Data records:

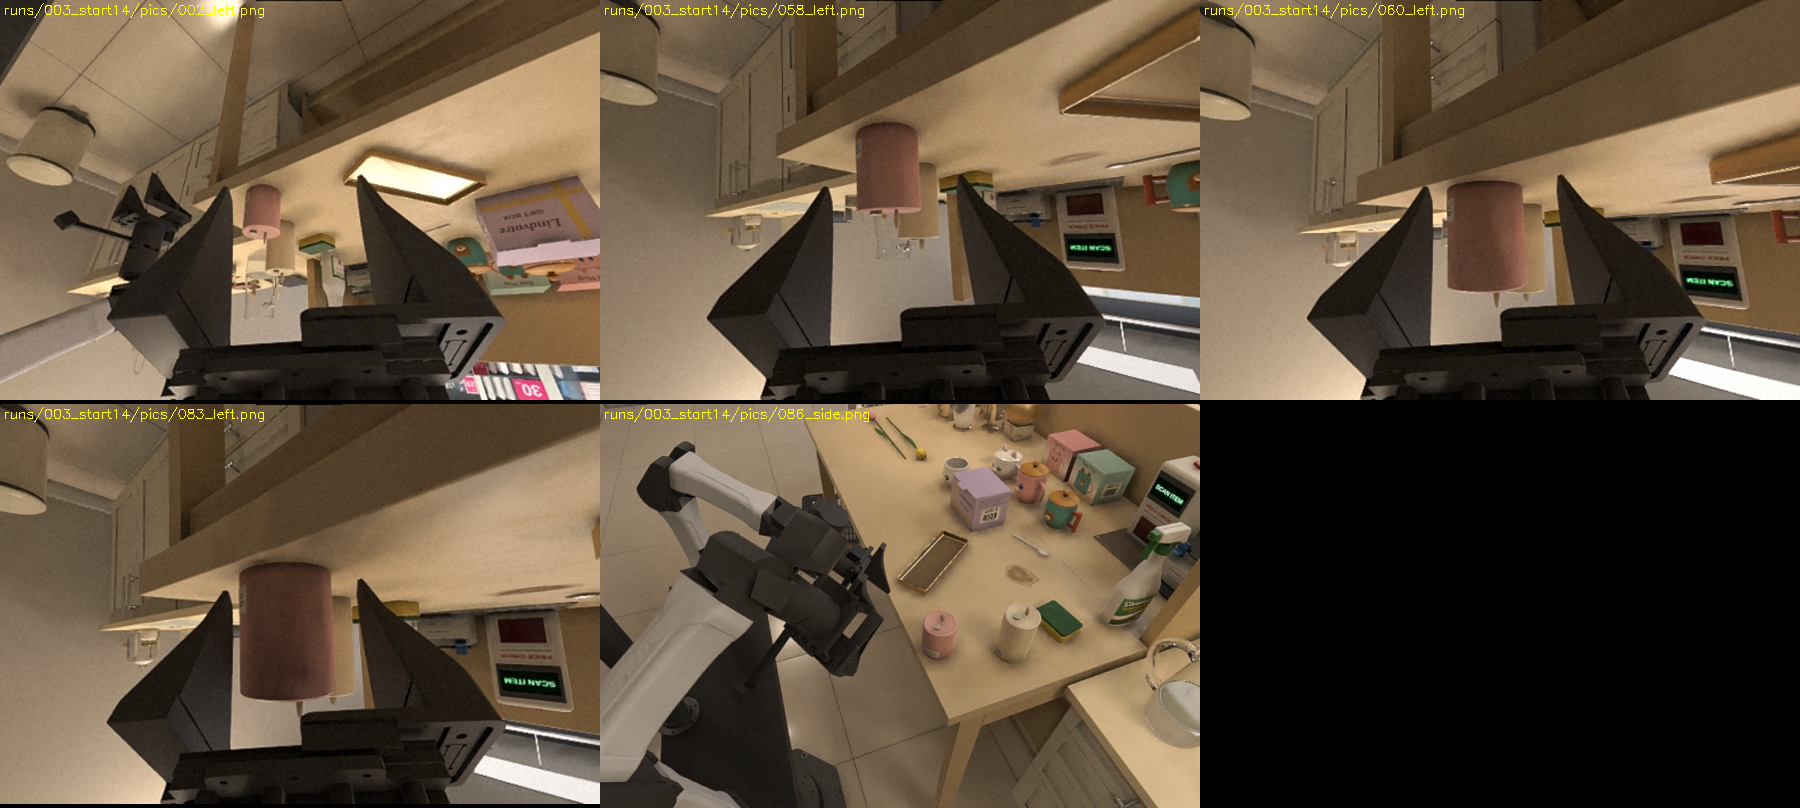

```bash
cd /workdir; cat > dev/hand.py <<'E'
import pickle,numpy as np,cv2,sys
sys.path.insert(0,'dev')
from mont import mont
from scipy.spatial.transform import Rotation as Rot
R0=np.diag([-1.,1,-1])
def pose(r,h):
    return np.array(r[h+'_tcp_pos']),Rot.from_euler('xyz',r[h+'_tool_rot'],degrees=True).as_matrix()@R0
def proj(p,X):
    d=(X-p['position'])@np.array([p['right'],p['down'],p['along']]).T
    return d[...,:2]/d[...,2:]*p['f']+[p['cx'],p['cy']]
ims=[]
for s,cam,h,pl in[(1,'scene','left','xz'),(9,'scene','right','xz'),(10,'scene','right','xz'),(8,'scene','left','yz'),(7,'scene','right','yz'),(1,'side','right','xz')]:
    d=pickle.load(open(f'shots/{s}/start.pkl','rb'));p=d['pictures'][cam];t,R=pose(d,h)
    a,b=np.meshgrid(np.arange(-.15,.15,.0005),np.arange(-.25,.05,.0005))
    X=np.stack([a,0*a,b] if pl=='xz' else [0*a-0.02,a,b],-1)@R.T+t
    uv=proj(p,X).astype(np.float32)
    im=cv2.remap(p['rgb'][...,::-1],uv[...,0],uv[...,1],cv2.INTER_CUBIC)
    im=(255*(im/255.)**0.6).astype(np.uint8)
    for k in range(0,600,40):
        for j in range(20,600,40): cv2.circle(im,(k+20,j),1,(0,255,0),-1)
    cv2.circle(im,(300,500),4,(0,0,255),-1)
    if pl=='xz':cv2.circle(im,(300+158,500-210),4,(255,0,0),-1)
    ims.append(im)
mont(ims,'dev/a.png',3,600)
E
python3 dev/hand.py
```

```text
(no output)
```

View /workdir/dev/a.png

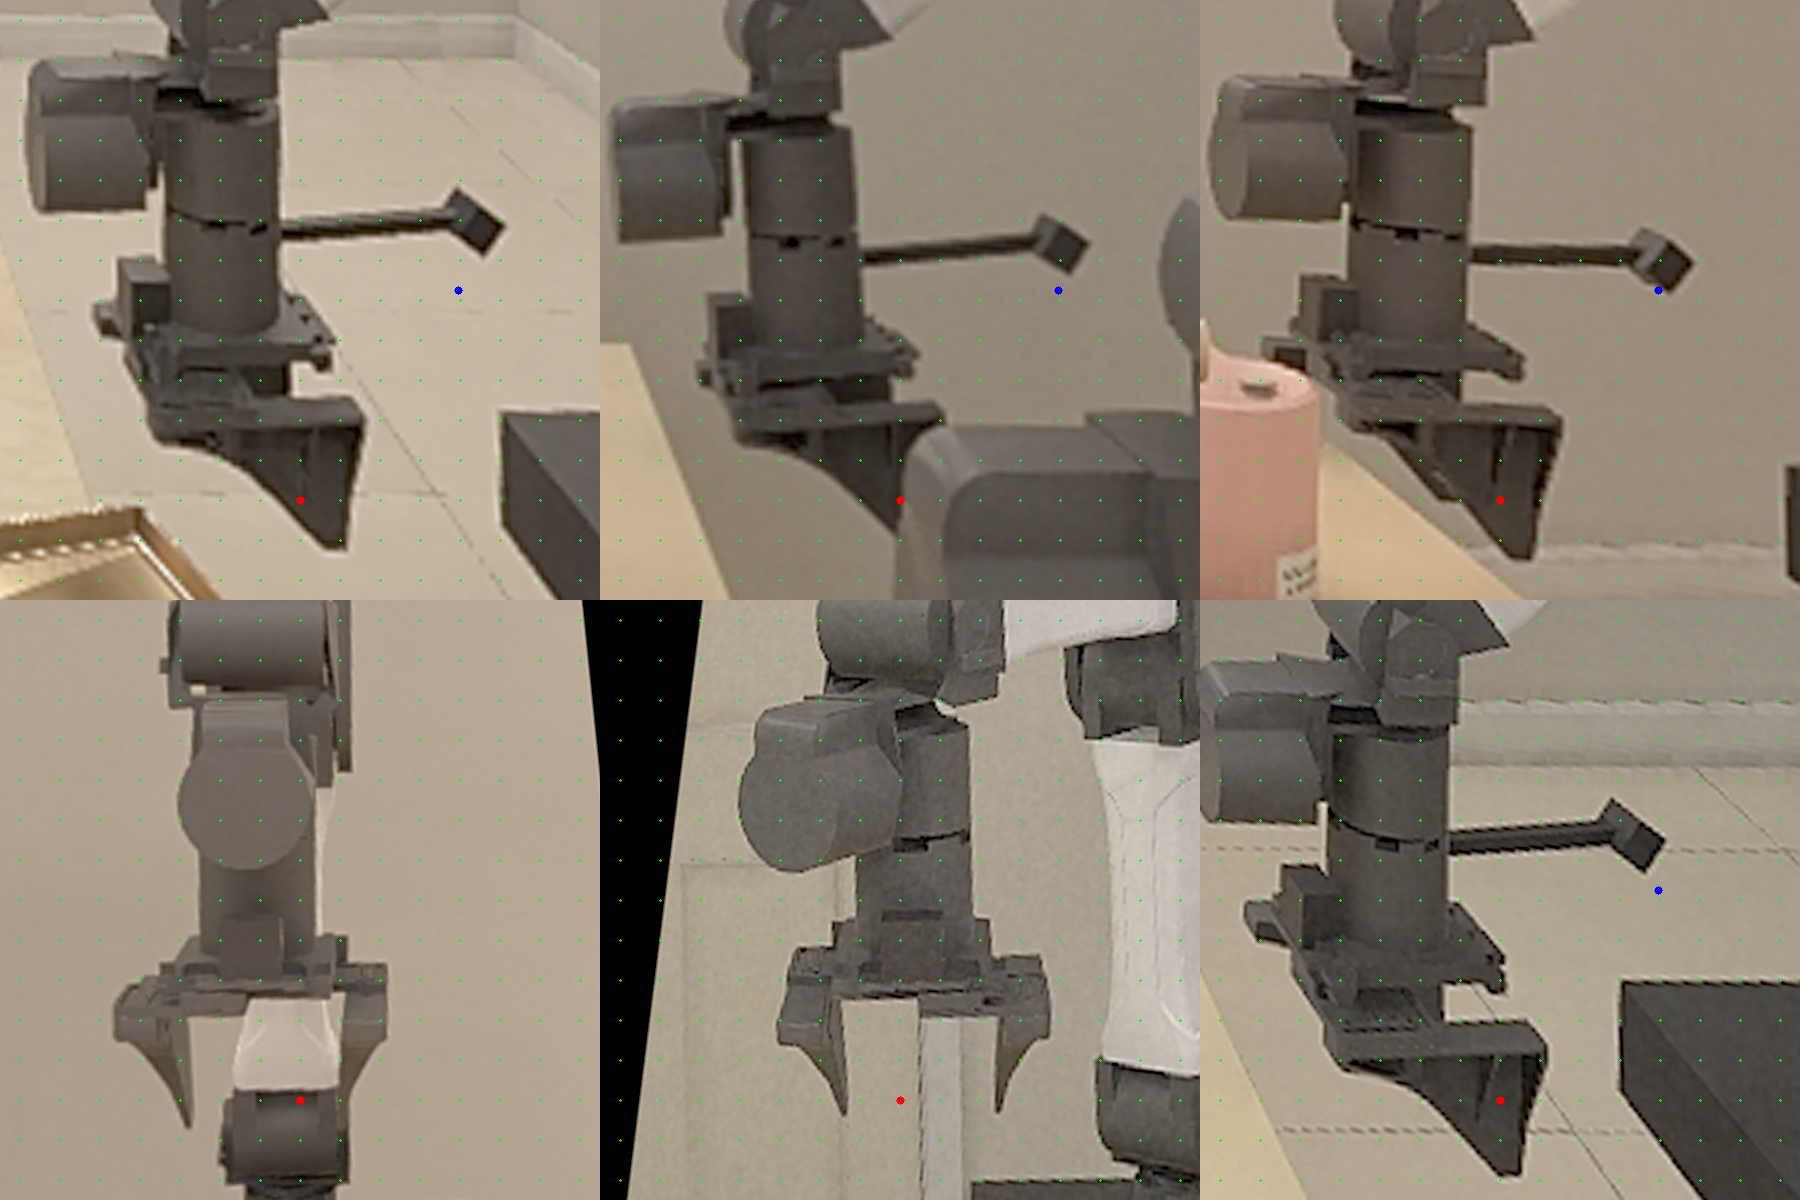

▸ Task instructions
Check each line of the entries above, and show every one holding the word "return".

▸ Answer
    return np.array(r[h+'_tcp_pos']),Rot.from_euler('xyz',r[h+'_tool_rot'],degrees=True).as_matrix()@R0
    return d[...,:2]/d[...,2:]*p['f']+[p['cx'],p['cy']]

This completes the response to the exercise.